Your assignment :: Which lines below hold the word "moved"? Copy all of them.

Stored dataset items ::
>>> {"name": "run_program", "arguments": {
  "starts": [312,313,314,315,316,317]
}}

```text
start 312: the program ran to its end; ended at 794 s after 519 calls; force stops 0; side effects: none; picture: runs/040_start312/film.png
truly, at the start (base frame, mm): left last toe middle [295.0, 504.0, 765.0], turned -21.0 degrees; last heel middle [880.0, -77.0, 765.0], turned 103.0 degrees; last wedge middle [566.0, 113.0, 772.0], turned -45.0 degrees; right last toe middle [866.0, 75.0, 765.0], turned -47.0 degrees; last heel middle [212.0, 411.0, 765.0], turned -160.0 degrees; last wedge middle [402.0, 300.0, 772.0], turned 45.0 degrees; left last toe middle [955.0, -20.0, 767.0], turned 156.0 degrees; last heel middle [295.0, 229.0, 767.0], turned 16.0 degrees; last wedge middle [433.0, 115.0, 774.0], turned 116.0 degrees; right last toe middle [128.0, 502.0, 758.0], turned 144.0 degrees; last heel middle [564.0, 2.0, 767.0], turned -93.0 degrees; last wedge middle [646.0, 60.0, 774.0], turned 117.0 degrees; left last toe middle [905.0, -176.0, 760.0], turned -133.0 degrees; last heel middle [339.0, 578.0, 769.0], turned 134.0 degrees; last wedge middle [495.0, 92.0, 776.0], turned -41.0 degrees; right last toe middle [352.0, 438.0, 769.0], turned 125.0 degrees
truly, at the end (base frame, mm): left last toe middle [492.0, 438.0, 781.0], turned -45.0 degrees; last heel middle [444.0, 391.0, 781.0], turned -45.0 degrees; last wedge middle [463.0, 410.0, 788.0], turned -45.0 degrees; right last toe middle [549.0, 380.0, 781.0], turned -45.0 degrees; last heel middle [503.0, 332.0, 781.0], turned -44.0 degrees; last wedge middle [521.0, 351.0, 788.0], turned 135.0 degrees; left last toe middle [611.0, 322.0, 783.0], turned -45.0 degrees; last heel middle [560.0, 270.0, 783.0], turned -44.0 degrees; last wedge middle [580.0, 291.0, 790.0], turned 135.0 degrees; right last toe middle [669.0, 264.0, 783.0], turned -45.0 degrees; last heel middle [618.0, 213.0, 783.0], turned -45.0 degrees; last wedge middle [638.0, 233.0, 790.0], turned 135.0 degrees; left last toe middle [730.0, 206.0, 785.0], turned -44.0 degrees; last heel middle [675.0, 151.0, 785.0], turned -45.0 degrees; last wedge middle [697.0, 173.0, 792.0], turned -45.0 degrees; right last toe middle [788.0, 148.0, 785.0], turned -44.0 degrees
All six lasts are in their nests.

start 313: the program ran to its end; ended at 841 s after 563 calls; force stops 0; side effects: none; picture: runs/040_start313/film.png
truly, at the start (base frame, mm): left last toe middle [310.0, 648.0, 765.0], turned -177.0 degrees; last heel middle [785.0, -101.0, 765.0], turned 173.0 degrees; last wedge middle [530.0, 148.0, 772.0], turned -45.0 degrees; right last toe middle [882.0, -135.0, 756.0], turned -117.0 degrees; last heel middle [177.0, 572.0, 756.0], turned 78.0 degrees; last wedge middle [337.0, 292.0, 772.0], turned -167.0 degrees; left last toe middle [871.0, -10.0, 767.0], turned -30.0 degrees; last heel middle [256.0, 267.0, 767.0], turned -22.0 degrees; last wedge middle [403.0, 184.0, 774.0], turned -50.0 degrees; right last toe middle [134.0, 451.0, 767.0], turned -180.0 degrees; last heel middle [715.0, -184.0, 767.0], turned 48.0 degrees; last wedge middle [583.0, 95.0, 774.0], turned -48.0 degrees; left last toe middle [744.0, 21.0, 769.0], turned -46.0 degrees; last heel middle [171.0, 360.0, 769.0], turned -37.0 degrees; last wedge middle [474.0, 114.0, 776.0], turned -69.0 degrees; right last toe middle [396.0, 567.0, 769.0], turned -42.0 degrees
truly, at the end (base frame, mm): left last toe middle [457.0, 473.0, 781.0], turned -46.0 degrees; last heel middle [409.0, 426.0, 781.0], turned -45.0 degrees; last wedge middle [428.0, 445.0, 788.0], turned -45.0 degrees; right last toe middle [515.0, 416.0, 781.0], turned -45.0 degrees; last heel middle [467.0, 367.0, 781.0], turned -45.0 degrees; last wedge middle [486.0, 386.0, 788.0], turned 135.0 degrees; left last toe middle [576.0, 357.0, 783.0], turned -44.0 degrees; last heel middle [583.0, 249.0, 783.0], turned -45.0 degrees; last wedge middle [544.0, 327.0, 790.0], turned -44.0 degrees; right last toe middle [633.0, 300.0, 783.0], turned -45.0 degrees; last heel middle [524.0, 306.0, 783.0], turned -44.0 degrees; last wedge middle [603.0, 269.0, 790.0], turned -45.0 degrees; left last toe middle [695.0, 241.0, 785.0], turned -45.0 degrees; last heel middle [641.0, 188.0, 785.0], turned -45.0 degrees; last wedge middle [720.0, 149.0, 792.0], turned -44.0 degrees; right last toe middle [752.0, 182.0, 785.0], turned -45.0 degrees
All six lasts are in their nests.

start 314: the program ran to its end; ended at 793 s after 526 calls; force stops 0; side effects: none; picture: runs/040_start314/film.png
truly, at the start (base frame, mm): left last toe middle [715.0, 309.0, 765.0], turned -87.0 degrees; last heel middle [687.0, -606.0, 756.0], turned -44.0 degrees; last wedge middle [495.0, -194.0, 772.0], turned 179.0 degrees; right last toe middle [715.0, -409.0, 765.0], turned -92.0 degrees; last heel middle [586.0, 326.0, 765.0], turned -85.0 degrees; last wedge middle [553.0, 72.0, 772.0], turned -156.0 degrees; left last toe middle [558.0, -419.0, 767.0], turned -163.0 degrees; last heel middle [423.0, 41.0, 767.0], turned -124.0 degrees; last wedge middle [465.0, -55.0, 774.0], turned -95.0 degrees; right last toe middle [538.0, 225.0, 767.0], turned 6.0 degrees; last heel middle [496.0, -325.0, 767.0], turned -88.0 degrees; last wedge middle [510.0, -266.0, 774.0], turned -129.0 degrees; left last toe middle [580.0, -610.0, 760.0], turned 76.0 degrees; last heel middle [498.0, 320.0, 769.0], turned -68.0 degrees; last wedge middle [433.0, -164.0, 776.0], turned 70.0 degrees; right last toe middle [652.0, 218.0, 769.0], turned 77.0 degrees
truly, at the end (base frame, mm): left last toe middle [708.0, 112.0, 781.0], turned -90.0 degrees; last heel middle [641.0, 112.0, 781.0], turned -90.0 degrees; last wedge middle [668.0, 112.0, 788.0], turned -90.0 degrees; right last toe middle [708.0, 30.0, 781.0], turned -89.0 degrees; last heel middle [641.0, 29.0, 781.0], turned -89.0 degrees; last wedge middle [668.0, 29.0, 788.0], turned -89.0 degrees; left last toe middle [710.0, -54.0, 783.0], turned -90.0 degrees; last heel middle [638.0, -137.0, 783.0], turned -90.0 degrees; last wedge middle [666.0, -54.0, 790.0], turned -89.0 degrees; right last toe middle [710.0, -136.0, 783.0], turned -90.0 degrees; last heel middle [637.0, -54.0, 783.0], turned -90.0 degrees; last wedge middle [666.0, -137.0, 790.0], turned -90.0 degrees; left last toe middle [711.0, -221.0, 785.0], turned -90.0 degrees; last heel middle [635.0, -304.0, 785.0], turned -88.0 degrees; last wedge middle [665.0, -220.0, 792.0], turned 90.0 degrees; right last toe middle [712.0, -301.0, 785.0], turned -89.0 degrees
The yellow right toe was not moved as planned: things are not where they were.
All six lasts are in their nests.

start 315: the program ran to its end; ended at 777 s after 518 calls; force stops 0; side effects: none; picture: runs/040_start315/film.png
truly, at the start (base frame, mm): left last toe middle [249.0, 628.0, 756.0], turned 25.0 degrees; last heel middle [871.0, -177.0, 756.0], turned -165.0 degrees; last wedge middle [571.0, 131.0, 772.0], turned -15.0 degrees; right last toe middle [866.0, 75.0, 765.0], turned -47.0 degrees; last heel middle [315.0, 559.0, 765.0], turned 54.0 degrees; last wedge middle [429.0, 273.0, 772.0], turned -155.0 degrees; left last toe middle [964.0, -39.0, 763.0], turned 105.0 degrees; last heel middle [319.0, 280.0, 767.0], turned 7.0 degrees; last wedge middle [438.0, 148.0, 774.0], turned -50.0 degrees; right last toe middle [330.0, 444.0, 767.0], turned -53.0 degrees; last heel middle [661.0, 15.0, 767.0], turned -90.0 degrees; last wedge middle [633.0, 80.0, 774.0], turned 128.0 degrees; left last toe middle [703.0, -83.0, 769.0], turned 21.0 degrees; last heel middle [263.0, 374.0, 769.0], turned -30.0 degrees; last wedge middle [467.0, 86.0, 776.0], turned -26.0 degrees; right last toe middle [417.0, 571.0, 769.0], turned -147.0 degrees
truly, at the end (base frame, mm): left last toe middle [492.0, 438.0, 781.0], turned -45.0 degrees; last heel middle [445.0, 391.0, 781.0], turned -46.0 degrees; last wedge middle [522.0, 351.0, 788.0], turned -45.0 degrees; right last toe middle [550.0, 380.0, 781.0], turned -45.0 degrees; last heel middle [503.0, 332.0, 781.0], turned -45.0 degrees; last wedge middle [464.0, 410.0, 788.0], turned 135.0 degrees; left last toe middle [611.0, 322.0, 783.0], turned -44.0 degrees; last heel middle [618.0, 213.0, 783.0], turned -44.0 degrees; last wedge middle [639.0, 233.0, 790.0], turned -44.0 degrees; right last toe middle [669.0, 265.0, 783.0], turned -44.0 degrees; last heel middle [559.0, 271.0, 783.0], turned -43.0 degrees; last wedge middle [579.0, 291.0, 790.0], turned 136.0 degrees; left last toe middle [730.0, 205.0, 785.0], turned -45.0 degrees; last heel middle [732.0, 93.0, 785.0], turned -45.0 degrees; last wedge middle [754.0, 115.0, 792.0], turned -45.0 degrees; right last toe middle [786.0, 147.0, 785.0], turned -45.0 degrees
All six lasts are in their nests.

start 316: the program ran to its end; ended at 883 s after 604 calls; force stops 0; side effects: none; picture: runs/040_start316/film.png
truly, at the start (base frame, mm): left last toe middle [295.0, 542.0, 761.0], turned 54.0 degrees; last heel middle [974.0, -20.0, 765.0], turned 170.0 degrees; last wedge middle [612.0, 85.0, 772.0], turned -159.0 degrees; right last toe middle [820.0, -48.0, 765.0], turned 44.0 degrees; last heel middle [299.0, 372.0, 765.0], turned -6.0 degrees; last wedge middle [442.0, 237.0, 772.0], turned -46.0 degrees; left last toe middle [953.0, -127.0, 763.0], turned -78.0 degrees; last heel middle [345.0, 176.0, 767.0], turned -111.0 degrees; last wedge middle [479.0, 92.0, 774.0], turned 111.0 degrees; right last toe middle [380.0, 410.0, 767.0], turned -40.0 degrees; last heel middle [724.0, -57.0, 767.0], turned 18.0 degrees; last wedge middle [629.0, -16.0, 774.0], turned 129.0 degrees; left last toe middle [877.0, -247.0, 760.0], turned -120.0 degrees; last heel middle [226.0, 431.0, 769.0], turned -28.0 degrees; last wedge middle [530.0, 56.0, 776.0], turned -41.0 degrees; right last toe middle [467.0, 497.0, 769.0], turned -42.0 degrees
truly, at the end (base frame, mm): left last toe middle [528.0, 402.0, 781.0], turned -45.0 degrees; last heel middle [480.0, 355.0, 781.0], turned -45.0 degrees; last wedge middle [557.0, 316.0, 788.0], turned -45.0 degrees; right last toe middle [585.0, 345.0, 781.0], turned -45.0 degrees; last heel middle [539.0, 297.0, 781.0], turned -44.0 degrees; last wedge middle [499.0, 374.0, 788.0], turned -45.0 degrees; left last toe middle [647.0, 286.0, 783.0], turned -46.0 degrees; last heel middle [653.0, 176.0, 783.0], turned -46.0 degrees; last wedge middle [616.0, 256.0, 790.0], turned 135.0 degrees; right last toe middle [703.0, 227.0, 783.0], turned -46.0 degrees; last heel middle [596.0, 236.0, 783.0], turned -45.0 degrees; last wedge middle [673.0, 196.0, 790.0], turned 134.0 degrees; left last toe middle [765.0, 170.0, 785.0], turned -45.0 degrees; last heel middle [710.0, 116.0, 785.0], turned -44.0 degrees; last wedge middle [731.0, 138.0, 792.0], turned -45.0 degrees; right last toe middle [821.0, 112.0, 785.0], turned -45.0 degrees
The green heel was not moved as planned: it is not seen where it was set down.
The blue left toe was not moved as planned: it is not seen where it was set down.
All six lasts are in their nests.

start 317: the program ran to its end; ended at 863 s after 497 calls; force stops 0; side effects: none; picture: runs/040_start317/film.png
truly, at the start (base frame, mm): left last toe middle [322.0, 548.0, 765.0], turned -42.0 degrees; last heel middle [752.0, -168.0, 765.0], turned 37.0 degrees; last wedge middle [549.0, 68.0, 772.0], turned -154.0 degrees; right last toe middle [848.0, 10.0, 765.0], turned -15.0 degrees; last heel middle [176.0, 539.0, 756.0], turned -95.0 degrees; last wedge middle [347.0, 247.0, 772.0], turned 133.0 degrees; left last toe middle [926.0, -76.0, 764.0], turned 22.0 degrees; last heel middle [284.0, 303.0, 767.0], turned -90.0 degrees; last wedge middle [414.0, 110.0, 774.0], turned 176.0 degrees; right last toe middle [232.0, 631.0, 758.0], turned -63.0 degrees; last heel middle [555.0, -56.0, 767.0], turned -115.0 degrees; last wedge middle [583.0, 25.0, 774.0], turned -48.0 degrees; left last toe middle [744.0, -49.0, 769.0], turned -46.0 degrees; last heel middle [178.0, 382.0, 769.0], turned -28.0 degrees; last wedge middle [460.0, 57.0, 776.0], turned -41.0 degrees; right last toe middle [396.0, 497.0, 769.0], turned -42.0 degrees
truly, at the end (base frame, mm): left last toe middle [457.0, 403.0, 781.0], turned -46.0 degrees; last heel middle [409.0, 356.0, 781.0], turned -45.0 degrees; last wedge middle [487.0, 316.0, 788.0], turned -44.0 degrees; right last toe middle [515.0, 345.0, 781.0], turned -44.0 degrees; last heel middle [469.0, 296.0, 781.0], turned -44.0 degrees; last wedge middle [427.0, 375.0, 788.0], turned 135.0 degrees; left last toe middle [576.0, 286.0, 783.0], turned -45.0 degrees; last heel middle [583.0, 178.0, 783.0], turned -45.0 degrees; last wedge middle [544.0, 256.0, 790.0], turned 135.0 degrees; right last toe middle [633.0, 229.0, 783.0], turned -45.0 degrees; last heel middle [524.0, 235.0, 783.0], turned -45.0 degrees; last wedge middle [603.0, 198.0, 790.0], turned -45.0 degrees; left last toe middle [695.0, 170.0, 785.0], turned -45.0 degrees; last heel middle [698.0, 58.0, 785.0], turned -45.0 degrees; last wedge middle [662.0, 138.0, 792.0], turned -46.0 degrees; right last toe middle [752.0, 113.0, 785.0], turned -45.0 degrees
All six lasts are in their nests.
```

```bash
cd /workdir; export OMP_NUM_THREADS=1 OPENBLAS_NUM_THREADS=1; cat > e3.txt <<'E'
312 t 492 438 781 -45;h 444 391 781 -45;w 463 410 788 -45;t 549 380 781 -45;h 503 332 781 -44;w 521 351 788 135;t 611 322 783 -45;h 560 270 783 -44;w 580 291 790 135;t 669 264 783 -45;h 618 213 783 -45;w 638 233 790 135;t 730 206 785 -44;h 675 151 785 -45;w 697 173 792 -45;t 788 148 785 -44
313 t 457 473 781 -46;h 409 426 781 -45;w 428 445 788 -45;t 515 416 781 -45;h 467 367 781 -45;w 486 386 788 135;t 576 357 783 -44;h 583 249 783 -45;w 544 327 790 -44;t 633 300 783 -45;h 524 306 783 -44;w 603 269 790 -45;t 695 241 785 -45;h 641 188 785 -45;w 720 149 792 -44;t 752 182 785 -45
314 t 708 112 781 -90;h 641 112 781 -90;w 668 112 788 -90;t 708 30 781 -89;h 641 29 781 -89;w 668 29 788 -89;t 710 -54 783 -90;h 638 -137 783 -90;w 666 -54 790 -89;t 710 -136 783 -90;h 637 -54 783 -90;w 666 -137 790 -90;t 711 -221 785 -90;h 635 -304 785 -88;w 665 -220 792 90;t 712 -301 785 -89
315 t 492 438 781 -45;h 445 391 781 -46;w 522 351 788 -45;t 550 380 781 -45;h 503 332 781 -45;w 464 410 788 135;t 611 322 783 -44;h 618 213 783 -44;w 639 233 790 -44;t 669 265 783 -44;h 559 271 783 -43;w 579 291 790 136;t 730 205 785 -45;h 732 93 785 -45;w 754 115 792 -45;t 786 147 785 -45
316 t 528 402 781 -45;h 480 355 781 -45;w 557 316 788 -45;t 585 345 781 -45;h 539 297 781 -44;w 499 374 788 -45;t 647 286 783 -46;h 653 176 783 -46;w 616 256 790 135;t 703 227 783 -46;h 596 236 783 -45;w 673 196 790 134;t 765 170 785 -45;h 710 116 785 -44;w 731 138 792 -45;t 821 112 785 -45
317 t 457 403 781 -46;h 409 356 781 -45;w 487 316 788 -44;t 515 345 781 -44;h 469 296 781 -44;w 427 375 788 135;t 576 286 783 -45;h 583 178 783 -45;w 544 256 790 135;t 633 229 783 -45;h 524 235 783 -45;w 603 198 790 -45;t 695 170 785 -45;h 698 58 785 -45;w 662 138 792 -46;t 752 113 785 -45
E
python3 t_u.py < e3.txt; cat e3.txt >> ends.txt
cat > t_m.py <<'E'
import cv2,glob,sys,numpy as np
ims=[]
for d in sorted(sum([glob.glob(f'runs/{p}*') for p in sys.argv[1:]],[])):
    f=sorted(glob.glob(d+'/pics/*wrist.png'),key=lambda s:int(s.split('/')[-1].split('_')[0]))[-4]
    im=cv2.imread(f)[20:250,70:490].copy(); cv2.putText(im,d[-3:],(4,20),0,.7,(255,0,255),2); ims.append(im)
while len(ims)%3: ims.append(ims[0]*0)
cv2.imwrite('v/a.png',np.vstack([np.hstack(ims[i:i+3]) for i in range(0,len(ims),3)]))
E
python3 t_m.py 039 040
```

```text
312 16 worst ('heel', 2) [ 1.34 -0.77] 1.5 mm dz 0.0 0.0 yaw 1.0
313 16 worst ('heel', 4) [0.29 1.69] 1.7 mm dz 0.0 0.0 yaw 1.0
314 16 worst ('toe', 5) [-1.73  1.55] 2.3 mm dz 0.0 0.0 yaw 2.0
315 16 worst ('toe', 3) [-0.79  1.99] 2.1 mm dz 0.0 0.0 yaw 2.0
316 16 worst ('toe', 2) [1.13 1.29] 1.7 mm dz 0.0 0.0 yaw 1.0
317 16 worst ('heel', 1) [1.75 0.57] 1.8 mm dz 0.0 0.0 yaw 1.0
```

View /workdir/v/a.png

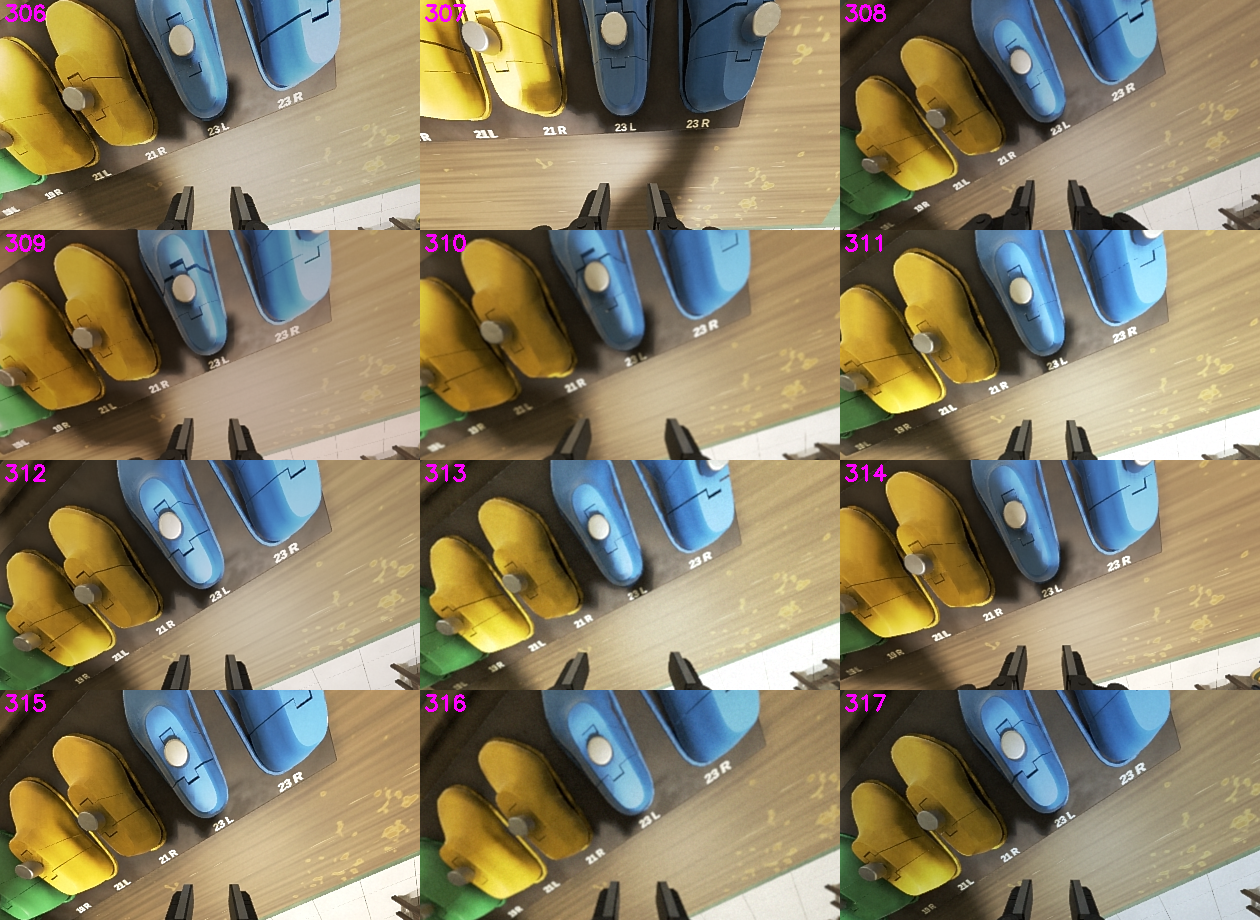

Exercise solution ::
The yellow right toe was not moved as planned: things are not where they were.
The green heel was not moved as planned: it is not seen where it was set down.
The blue left toe was not moved as planned: it is not seen where it was set down.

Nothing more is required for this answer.